Жандармский офицер продолжал:
– Помнишь приказ Дорохова? «Эй, гусары, дайте…»
– «…врагам жару!» – договорил Ржевский, уже совсем по-другому глядя на собеседника, ведь бывших гусар не бывает. – Так значит, Сумский полк?
– Да.
– А как же тебя зовут, братец?
Собеседник отрекомендовался:
– Шмелин Алексей Алексеевич. Я с некоторых пор – начальник жандармской команды в здешнем городе. Так что не знаю, могу ли теперь причислять себя к гусарскому братству.
– Конечно, можешь! – воскликнул Ржевский. – Бывших гусар не бывает. Руку! – И сам первый протянул руку для пожатия.
Шмелин, улыбнувшись, сделал то же самое. Новые знакомые чинно поздоровались, а затем со смехом начали обниматься.

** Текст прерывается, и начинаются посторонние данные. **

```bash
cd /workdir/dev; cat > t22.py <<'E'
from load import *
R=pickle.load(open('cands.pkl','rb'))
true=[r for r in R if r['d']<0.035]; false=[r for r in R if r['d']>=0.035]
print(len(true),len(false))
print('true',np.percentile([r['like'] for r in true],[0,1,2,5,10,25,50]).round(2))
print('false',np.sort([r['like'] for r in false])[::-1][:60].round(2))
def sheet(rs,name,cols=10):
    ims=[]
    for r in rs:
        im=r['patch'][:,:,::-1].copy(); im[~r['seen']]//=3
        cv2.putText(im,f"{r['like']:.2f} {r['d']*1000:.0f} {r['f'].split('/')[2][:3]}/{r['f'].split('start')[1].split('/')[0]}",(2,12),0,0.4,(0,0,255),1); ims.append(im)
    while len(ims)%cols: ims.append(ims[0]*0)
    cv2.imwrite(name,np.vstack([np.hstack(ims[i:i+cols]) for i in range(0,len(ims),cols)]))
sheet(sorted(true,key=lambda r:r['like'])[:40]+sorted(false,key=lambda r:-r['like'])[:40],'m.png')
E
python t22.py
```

– Отметим встречу? – спросил Шмелин. – Приглашаю на обед у меня на квартире.
– Охотно отобедаю, – отозвался Ржевский, хоть и понимал, что для этого нужно отправиться из полицейской части в казармы местного гарнизона, ведь конные жандармы относились не к полиции, а к военному ведомству и использовались губернскими властями по мере надобности. Вот уж получился променад по городу! Сначала в полицию, затем – в казармы. А дальше куда? В острог? Но в Твери, кажется, не было острога.
Ржевский и Шмелин торопливо вышли на улицу всё так же с чёрного хода. Из всех конных жандармов во дворе остался только один рядовой, который подвёл начальнику коня. Остальная команда куда-то делась. «Значит, Шмелин отпустил своих, а сам тут ждал, пока меня допросят, – подумал Ржевский. – Надо же, как хотел познакомиться!»
Шмелин вдруг начал принюхиваться.
– Та-а-ак… – сказал он, хлопая рядового по полушубку там и сям, будто выискивая что-то.
– Ваше благородие, я… – Фраза оборвалась, поскольку Шмелин стащил с рядового кивер {5}
и выудил оттуда фляжку:– Та-а-ак!
– Ваше благородие, я только для сугреву!
– Для сугреву он, – передразнил Шмелин, отхлебнув из фляжки и предлагая её Ржевскому.